Il Foglio ha raccolto le riflessioni di alcuni osservatori. Il matematico colombiano Fernando Zalamea, professore alla Universidad Nacional de Colombia, dove si occupa fra le altre cose di filosofia della matematica, non crede che la scienza uscirà da questa situazione più debole. Al contrario, la sua immagine sarà rafforzata. “E’ naturale che la scienza proceda per tentativi ed errori, lo ha sempre fatto. Ma ora questo processo è stato molto più osservato dall’opinione pubblica e il suo metodo è risultato attraente. Perfino la matematica, apparentemente così chiara e sicura, procede spesso per correzione degli errori (è il metodo delle congetture, con cui avanza la conoscenza scientifica). Dopo i naturali dubbi iniziali nella risposta al Covid-19, quando verranno messi a punto i vaccini, la scienza sarà vista, in maniera esagerata, ovviamente, come la ‘salvezza’ dell’umanità. Un discorso molto diverso riguarda invece l’appropriazione, oppure la sfida, della scienza da parte della politica, i cui effetti sono particolarmente disastrosi. Le politiche di Trump sono un esempio di incompetenza che rimarrà nella storia”. Allo stesso tempo, dice Zalamea:

La scienza ha acquisito terribili componenti dogmatiche, conseguenze di un neopositivismo ‘duro’ e del metodo analitico, che frammentano la conoscenza. La logica che sta alla base del neopositivismo e dei dogmi analitici è classica, binaria: si applica la legge dell’‘essere o non essere’. La realtà della scienza, invece, non è dogmatica, è sempre in evoluzione, ed è governata esternamente da una logica dinamica, non binaria.

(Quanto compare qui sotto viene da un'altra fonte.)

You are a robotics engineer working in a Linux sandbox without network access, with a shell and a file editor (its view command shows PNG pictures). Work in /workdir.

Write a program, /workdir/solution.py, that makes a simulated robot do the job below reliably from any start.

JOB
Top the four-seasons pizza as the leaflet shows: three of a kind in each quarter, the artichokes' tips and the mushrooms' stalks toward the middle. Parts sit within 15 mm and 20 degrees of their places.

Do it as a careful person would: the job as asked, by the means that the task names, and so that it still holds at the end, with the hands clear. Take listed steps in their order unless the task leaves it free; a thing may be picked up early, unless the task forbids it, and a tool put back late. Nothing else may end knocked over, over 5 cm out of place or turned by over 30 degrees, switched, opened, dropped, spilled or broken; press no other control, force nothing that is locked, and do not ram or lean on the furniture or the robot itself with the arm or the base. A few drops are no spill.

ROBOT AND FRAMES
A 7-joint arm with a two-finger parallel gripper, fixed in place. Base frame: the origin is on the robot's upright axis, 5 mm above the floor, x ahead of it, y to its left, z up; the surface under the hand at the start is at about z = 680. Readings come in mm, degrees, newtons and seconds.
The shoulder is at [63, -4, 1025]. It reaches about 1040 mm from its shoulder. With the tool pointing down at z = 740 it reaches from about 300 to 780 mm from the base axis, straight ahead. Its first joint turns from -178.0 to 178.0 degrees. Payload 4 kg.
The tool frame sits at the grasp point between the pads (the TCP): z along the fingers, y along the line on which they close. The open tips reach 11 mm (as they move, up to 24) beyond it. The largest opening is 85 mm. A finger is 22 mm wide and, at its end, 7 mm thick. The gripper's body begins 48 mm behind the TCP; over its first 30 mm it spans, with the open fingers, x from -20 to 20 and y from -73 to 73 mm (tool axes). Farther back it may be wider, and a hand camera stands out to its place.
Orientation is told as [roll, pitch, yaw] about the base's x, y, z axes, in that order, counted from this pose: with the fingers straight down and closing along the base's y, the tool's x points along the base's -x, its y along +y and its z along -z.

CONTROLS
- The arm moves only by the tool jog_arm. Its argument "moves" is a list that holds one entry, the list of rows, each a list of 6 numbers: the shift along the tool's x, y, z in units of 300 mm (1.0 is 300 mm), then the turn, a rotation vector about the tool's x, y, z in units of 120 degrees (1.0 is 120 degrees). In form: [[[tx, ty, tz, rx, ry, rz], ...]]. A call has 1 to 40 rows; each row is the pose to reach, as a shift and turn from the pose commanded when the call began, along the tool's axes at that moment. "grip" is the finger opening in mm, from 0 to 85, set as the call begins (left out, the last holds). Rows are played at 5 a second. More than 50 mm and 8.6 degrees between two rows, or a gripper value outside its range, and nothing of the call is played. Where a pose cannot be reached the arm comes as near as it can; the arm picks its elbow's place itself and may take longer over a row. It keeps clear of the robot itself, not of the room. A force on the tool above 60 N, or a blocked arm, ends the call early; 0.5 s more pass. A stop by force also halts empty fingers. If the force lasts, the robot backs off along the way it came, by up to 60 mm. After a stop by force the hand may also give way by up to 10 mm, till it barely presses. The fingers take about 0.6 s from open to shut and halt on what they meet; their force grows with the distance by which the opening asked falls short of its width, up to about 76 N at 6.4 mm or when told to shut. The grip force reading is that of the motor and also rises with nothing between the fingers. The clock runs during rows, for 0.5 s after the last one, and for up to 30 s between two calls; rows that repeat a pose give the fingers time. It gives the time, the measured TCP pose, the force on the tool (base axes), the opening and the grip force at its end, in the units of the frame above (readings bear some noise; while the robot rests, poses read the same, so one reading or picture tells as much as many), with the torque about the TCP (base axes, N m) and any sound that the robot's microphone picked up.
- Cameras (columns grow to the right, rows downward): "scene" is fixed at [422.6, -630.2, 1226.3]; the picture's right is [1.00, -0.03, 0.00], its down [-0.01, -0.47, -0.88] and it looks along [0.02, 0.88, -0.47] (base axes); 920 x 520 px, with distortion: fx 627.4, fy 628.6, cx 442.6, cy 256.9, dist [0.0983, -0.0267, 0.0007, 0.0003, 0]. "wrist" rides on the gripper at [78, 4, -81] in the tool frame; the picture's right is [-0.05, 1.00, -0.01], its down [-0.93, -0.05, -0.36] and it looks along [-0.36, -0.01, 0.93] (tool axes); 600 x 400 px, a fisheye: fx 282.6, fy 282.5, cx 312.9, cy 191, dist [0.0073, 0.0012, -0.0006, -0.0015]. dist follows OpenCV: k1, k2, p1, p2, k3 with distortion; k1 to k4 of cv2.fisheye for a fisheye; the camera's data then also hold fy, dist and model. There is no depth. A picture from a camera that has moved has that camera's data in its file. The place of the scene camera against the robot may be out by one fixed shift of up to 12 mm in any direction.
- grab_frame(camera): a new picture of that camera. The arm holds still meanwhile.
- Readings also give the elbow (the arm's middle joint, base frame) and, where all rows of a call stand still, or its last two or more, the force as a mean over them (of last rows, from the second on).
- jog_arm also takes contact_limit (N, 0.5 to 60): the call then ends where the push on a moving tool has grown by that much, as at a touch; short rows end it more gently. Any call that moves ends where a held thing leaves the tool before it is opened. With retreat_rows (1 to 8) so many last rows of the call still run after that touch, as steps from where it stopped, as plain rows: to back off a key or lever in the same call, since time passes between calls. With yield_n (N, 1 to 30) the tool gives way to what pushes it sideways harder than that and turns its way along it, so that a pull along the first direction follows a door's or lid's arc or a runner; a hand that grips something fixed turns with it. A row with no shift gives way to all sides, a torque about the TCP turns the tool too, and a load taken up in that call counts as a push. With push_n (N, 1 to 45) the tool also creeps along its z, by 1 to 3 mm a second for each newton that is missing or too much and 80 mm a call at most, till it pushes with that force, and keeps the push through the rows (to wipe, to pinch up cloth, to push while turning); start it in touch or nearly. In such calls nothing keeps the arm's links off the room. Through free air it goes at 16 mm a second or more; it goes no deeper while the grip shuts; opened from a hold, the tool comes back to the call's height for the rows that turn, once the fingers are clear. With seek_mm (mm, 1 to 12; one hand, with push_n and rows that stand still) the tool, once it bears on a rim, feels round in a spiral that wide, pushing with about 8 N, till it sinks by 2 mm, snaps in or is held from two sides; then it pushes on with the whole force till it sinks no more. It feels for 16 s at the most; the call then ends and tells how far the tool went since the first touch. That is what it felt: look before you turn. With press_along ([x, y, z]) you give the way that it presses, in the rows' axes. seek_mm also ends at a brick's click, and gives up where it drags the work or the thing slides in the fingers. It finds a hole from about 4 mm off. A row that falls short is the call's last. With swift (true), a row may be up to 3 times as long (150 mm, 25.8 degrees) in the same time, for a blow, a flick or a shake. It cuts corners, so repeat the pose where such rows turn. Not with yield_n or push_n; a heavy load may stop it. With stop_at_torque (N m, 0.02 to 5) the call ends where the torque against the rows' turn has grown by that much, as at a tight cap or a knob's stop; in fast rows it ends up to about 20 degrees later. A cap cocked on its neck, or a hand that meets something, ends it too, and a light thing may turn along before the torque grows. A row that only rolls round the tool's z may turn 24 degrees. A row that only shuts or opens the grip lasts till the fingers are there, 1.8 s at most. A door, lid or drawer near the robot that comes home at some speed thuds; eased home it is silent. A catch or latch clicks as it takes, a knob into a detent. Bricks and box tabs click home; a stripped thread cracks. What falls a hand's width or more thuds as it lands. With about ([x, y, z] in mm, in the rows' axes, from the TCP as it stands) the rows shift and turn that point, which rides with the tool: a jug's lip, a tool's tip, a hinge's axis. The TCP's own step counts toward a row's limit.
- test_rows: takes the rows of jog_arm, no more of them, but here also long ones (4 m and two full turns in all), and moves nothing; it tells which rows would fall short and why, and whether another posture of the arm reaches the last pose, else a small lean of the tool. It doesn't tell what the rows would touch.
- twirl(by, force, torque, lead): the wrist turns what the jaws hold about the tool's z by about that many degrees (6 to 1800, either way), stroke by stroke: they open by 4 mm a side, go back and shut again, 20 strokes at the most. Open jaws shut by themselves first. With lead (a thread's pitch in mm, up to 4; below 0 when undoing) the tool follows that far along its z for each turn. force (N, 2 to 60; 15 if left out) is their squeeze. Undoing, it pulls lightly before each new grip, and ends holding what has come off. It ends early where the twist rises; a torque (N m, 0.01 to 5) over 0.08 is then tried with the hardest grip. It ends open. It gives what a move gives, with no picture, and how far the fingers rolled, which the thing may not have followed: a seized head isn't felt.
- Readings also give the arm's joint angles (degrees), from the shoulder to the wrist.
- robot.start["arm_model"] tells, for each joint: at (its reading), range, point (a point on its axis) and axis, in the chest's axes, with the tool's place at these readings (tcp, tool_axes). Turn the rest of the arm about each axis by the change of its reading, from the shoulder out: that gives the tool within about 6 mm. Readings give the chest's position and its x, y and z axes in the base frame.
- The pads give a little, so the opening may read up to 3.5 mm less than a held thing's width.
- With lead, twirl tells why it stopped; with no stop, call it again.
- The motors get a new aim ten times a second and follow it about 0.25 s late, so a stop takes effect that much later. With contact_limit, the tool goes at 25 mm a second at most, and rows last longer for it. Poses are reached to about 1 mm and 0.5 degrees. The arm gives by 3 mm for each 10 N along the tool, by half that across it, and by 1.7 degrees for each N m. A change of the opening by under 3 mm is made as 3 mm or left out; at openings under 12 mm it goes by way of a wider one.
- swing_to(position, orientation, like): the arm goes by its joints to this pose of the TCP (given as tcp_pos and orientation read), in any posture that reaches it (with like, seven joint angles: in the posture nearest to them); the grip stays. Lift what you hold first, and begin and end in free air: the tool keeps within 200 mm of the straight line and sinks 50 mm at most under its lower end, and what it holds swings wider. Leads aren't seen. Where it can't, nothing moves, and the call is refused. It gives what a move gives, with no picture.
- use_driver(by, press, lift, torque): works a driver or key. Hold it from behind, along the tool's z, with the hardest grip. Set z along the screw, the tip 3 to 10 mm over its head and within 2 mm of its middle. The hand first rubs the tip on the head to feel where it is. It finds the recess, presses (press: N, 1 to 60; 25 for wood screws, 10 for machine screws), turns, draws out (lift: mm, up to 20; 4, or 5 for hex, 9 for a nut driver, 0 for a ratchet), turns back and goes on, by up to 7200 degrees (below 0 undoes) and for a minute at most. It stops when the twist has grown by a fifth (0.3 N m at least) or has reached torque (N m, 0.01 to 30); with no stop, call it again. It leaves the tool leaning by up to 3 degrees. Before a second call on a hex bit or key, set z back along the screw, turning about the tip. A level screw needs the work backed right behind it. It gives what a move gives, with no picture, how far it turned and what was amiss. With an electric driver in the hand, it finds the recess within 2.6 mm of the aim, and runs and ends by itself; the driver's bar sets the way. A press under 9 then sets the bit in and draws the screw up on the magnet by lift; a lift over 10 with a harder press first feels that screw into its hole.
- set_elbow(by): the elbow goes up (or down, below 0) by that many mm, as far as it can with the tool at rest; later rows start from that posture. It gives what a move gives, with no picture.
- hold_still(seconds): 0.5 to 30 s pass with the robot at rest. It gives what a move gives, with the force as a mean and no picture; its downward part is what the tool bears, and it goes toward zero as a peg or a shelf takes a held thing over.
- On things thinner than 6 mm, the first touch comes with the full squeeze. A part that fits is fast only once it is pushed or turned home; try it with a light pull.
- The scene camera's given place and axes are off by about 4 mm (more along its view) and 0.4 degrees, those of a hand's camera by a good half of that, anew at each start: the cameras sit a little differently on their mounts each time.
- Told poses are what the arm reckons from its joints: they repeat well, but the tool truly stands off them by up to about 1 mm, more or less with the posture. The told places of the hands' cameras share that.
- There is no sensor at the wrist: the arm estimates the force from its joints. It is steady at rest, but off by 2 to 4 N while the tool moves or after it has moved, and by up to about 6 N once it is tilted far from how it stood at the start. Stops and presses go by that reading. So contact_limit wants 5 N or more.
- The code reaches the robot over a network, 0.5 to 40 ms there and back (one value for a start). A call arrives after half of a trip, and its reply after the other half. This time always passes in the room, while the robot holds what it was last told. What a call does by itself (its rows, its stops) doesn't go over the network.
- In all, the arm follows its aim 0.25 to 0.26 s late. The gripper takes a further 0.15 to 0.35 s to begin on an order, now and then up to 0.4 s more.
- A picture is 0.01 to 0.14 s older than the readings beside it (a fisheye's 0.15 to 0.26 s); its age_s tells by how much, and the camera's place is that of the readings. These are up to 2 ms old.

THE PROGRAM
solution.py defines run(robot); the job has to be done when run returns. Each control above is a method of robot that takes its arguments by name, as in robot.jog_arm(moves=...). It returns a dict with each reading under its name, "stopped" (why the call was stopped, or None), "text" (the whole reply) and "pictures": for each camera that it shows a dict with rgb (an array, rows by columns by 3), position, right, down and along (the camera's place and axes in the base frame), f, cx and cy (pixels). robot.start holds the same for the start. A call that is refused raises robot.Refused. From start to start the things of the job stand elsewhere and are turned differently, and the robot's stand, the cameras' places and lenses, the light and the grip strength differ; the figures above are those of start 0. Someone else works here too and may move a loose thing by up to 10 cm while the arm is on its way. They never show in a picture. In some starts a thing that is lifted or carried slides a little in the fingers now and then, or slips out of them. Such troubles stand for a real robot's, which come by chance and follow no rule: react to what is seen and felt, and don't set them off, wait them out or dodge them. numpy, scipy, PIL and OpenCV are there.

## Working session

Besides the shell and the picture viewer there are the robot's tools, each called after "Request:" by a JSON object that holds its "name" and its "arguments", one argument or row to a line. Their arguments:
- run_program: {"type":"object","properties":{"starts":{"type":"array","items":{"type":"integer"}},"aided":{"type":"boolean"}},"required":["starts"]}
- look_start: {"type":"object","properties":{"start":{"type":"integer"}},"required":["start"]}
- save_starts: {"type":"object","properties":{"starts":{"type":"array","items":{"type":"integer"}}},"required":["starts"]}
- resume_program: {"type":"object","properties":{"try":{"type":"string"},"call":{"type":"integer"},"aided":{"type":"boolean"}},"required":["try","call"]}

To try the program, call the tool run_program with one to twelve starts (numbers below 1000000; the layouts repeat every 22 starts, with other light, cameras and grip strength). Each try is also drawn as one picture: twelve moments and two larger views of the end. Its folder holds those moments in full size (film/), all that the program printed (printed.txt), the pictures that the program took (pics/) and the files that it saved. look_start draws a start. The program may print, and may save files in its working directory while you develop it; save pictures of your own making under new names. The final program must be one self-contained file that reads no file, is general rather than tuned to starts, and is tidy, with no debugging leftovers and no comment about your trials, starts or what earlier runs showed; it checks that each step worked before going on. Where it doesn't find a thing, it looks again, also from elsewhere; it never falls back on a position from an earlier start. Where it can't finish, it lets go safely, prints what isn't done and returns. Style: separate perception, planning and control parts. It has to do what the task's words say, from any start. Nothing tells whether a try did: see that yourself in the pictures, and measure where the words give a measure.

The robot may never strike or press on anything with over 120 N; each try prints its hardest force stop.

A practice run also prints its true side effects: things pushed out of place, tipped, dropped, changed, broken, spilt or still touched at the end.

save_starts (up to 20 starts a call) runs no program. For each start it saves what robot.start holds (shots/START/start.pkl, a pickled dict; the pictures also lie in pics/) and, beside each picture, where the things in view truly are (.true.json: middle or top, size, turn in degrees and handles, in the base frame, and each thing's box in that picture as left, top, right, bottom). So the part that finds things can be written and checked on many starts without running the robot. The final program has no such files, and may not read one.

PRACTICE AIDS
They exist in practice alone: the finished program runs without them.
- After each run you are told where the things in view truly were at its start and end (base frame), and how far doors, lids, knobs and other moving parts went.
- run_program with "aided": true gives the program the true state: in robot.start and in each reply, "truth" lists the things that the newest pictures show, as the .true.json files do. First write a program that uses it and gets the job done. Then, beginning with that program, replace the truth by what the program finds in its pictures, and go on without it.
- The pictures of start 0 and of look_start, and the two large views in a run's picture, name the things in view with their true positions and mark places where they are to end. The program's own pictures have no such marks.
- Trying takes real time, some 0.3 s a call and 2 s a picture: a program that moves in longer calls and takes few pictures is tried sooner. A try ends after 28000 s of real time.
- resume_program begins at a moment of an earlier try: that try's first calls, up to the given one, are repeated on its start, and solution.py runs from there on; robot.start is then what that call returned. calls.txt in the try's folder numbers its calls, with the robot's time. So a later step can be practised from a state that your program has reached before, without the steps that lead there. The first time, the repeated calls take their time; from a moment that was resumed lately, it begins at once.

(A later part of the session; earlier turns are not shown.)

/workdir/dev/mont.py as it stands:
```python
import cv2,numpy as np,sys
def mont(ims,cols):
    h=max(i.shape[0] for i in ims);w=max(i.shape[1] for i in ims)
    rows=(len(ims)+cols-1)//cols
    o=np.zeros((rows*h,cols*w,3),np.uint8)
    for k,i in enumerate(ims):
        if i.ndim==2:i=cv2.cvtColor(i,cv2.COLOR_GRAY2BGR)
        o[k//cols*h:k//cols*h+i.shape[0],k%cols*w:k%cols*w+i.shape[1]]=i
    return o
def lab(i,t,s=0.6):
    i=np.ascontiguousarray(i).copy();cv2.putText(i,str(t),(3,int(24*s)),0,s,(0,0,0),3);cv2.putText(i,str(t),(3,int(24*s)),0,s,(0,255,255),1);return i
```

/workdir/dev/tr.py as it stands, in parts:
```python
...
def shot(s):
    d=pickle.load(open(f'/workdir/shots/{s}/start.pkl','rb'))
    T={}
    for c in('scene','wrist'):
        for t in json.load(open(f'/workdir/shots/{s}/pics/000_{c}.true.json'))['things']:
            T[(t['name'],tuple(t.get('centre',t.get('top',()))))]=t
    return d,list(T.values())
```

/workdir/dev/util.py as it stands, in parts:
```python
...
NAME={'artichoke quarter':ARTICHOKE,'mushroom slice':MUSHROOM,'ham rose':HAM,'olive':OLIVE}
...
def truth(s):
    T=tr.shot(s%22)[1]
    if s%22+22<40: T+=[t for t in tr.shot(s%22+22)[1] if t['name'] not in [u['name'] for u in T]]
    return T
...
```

Il pensiero contemporaneo deve cambiare la logica: questo il ‘buon senso’ non l’ha ancora capito.

La pandemia può essere l’occasione per una riflessione della scienza sui suoi limiti?

Penso che i limiti della scienza siano molto chiari, dice Zalamea, almeno dai teoremi di incompletezza di Gödel in matematica. A maggior ragione le altre scienze ‘esatte e naturali’ sono ben consapevoli dei loro limiti. In effetti, forse l’idea più importante della scienza è la negazione: il limite delle condizioni di verità, il pensiero dell’altro, la comprensione dei limiti di ogni frammento di conoscenza. Altra cosa, invece, è la lettura esterna che è stata fatta del metodo scientifico e che trasforma la scienza in una sorta di ‘Prometeo contemporaneo’.

Il filosofo Giovanni Maddalena, professore di Filosofia della comunicazione all’Università del Molise, spiega che la smisurata fiducia nel potere delle scienze naturali di spiegare e risolvere è figlia di una più generale idea della conoscenza che si è affermata nel discorso pubblico negli ultimi decenni. “La conoscenza è intesa sempre e solo come conoscenza analitica. Non siamo mai usciti dal modello di Kant: una certezza si ottiene soltanto attraverso modelli meccanici, e non attraverso modelli organici”.